Пораженная, я отложила книгу в сторону. Не знаю, что я ожидала в ней найти помимо образцов узоров и пояснений к ним, размышлений о сочетании оттенков ниток и видов стежков, которые следует использовать для того или другого дизайна, но внезапно распахнувшееся окно в прошлое было словно взгляд на спрятанное сокровище.
Я поймала себя на том, что гадаю, читал ли Майкл хоть одну из этих малограмотных выцветших записей, сделанных Кэтрин. Или же он просто глянул на них мельком и решил, что это просто потертости на бумаге; может, даже сбил цену на книгу, указав букинисту на эти недостатки, испортившие данный экземпляр? Я легко могла себе представить, как он делает именно это, указывая на дефекты, пусть небольшие, пусть воображаемые, всегда рассчитывая получить скидку; это было одним из его способов экономить деньги. Вряд ли мне удастся припомнить все случаи, когда я просто отворачивалась в раздражении, пока он нудно торговался с каким-нибудь жалким торговцем-лоточником или букинистом-оптовиком. Одна мысль о том, как он обшаривает свои любимые лавки букинистов на Сесил-корт, выискивая мне прощальный подарок, вызывала у меня тошноту.
Сколько же времени он готовился к нашему разрыву? И как долго они с Анной снова пребывают «в добрых отношениях» — вообще что означает эта уклончивая фраза? Я представила себе эту пару: темноволосые, смуглые, очень схожего телосложения и элегантно слившиеся друг с другом. А если их новое сближение совпадало по времени с нашими свиданиями и продолжалось многие дни, может, недели или даже месяцы? Я бросилась в ванную, меня стошнило так, что глаза и нос начало буквально жечь от прилива желчи.
Когда я вернулась в кровать, чувствуя себя опустошенной, книга по-прежнему ждала меня. Рядом валялся мой блокнот, заполненный переписанным мной дневником Кэт Триджинна. Я почти три часа рассматривала и изучала странное написание букв и еще более странное правописание, незнакомое строение фраз, пришедшее из другого века. Заполнила шесть страниц своего блокнота, хотя мой почерк ни в коей мере не такой четкий, какой был у этой юной вышивальщицы; в моих записях полно зачеркиваний, подчеркиваний, вопросительных знаков в тех местах, где я не смогла разобрать то или иное слово. Мои записи вряд ли будут представлять собой ценный артефакт сотни четыре лет спустя. Тем не менее, несмотря на всю временную разницу, я уже ощущала прочную связь с этой Кэтрин-Энн Триджинна, и не только по причине нашей общей любви к вышиванию. Я тоже выросла в Корнуолле и тоже, как она, мечтала оттуда сбежать.
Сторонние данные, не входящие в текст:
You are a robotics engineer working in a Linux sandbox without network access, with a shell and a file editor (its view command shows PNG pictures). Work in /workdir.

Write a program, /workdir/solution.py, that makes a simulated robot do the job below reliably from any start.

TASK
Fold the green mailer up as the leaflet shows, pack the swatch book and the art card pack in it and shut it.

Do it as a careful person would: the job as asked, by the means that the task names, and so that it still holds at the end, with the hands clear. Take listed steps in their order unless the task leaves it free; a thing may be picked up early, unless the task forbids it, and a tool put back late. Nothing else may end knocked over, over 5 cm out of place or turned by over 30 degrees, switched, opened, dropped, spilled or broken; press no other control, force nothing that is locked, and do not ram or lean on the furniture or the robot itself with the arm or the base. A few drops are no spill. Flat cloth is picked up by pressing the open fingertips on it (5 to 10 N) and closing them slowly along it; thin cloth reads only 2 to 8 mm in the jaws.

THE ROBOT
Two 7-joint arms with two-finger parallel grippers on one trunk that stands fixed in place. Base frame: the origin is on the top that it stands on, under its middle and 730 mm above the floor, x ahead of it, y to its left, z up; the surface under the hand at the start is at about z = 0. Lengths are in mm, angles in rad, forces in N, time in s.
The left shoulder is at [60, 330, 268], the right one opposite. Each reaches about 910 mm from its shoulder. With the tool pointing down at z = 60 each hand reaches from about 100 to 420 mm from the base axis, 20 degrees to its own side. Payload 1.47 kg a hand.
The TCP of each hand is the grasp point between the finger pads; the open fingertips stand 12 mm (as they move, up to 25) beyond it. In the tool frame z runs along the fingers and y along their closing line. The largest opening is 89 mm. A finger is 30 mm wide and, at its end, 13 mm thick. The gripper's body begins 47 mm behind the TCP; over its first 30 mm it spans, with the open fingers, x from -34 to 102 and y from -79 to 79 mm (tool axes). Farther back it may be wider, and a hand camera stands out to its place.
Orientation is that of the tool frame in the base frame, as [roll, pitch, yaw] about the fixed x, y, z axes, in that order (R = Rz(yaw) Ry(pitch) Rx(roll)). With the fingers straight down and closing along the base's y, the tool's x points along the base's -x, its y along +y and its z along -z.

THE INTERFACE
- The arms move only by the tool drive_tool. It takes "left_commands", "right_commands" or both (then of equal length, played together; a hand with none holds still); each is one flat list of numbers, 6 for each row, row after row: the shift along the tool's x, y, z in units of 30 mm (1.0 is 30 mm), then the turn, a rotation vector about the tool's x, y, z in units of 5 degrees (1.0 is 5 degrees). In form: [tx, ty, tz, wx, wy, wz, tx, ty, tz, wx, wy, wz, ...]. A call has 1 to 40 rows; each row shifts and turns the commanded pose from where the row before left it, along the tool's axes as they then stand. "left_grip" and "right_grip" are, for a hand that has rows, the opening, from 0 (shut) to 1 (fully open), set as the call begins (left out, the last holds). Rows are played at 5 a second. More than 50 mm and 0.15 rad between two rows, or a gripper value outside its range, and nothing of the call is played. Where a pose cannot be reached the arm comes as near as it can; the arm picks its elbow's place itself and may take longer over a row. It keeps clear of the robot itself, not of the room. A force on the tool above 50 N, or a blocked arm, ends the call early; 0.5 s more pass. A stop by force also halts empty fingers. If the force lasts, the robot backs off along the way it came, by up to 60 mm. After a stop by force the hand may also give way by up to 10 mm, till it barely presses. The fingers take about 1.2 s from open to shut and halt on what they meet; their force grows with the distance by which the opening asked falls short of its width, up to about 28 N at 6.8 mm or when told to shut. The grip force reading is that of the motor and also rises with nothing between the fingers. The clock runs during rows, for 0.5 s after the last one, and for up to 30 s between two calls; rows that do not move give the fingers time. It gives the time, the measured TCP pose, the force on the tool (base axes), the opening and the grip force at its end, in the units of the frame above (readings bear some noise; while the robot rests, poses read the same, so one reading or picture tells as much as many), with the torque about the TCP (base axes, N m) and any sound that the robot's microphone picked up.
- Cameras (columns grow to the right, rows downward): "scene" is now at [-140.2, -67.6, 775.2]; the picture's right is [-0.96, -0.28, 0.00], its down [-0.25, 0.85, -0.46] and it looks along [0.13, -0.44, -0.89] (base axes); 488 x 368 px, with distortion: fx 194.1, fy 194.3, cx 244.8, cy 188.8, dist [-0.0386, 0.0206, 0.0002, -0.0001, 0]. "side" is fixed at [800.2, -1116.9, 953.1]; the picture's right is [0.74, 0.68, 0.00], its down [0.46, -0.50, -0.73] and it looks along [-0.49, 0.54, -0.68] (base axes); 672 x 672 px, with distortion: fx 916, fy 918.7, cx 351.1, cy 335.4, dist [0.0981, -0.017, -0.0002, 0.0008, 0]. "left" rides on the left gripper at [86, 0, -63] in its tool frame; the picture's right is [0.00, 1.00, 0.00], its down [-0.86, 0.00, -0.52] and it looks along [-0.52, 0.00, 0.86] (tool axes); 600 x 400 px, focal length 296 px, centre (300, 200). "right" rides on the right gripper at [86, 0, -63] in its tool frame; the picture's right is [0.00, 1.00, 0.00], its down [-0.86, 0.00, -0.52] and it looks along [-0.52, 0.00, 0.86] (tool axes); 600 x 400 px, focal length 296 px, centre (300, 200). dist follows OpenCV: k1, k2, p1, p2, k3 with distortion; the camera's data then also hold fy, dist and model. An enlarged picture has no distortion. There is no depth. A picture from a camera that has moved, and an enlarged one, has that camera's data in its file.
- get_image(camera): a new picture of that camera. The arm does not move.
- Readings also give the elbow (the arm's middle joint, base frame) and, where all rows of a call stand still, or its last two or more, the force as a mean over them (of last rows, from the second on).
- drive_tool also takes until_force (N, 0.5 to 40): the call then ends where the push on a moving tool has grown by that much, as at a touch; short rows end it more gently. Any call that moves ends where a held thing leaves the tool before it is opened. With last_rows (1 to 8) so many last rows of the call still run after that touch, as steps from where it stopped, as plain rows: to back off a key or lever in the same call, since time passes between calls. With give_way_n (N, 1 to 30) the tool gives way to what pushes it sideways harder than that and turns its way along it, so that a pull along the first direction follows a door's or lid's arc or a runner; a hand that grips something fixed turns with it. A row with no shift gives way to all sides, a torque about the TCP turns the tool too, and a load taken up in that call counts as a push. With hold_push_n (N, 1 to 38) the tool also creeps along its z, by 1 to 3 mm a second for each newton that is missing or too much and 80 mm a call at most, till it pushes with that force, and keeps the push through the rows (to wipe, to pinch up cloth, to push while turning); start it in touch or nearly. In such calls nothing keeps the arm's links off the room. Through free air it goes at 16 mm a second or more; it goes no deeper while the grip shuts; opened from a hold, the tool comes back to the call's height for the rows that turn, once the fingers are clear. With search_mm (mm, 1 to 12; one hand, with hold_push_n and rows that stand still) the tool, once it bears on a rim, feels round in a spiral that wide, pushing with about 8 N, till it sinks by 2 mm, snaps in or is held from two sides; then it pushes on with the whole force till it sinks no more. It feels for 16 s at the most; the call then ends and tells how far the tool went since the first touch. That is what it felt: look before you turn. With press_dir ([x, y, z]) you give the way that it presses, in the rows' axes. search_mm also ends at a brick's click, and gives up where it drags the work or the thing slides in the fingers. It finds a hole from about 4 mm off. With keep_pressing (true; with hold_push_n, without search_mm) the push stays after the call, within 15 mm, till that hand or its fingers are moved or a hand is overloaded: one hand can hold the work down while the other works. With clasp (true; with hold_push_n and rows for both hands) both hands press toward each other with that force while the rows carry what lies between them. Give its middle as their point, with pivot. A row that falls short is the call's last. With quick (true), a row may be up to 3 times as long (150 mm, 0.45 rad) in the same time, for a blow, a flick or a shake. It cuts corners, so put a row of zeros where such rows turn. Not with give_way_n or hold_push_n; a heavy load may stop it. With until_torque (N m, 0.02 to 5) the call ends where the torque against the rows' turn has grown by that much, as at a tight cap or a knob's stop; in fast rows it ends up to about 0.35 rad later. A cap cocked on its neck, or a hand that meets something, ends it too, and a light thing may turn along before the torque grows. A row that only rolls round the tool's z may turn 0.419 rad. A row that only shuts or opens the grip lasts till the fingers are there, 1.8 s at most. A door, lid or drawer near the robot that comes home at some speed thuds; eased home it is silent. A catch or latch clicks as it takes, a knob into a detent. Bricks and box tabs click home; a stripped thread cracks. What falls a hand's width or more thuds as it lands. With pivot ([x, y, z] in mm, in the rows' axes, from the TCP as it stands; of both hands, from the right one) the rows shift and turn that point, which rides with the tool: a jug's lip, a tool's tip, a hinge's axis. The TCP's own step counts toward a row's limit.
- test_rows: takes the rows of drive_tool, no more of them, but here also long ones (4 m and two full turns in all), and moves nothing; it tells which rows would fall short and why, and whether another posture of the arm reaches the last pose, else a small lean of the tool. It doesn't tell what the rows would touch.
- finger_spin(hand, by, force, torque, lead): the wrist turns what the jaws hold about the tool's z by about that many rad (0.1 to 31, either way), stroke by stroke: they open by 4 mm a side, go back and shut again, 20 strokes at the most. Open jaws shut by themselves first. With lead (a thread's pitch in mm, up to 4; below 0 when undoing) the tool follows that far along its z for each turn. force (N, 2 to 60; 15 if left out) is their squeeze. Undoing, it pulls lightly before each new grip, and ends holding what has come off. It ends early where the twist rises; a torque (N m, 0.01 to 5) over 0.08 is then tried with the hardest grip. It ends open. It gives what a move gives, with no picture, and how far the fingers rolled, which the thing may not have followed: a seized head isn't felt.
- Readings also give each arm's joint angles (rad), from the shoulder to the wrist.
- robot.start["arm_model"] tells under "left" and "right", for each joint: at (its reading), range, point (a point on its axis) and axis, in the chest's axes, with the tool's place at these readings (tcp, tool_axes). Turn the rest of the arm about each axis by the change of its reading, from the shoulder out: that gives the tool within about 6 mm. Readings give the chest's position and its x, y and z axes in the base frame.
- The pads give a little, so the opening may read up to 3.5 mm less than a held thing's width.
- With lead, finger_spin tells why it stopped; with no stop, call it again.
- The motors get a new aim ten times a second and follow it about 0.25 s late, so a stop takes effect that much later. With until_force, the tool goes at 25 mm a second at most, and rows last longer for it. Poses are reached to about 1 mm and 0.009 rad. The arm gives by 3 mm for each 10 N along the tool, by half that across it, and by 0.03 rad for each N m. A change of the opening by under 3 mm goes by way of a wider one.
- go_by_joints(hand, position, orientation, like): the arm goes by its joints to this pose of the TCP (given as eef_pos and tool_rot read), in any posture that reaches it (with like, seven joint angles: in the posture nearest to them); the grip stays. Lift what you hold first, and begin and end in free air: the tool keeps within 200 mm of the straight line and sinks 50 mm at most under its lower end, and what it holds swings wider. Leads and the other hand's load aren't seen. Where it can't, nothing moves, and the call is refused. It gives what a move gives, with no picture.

Открыв новую страницу, я написала вверху ее имя, а потом изобразила извивающуюся виноградную лозу, обведя ею заглавные буквы: примитивный узор для вышивки «крестиком» для начинающих, такой, с которого любая юная вышивальщица могла бы начать обучение работе с иглой. Интересно, может быть, Кэтрин начинала именно с такой работы: вышила собственное имя на образчике одноцветной нитью, а потом украсила его листьями и цветами. Мои познания в области искусства вышивки во времена короля Якова подсказали мне, что маловероятно, чтобы девушка могла работать со сложными узорами, предпринимая лишь первые попытки в этом ремесле.